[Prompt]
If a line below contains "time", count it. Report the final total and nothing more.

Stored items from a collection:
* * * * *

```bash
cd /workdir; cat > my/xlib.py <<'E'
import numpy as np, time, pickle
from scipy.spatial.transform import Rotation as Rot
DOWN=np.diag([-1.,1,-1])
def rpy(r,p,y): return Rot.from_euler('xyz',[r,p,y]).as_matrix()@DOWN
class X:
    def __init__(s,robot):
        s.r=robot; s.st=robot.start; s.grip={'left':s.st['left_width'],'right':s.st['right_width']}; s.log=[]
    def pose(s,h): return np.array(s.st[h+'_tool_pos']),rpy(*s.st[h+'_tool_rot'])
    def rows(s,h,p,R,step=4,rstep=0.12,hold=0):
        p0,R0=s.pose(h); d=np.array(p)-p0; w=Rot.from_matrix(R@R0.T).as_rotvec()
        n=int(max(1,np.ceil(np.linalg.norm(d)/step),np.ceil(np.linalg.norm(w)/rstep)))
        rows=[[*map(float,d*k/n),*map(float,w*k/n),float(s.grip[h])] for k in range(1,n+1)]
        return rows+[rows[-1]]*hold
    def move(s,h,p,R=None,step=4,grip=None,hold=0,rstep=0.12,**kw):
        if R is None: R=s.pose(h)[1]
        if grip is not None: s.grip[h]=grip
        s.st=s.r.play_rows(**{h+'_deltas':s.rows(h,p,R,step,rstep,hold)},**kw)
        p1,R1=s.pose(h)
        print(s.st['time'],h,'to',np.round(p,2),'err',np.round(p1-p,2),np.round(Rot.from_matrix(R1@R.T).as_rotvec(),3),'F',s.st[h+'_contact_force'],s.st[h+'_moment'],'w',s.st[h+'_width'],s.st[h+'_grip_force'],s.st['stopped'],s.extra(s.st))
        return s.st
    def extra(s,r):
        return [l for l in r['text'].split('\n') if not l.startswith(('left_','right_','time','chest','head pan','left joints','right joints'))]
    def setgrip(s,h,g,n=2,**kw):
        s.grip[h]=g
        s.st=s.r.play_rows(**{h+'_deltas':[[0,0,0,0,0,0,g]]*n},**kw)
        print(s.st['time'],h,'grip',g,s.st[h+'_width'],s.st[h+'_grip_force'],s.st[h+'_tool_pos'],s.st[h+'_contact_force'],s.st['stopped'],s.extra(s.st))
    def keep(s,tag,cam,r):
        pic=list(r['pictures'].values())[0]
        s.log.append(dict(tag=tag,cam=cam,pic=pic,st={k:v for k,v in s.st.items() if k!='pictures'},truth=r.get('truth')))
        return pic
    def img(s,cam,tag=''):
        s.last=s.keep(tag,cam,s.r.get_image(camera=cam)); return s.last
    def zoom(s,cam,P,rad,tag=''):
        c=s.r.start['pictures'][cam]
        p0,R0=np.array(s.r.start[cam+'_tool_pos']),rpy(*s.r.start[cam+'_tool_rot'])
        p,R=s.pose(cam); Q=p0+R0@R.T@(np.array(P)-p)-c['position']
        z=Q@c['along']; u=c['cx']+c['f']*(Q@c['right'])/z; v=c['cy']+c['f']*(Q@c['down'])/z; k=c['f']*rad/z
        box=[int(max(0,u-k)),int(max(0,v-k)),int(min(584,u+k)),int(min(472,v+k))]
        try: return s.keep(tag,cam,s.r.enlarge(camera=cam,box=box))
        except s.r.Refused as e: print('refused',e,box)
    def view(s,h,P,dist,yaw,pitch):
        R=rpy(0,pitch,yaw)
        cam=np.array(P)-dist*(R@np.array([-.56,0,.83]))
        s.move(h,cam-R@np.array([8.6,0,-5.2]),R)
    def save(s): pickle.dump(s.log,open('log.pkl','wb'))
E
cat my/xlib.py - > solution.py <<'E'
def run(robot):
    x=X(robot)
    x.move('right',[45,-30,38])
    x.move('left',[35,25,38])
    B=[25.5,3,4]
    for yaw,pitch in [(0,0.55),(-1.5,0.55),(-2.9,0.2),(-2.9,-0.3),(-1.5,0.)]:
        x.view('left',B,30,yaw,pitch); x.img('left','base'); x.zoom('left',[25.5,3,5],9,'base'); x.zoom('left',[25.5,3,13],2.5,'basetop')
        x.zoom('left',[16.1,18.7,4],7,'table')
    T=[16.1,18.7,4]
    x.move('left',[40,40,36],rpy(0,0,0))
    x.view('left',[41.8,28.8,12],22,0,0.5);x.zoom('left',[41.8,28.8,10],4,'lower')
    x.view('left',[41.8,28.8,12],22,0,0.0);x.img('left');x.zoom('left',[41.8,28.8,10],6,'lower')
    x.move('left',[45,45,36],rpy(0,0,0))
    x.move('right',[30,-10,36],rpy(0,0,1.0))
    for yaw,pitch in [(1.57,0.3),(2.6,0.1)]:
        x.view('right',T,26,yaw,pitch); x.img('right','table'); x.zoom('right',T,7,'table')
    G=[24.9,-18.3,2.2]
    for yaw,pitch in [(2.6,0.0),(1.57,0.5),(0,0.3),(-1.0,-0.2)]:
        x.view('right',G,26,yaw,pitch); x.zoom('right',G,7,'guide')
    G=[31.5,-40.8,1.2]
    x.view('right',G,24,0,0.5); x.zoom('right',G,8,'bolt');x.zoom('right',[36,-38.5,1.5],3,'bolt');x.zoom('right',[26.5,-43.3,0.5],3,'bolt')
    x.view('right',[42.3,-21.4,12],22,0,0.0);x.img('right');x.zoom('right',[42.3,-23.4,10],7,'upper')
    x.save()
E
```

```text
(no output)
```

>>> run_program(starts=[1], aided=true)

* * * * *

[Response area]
4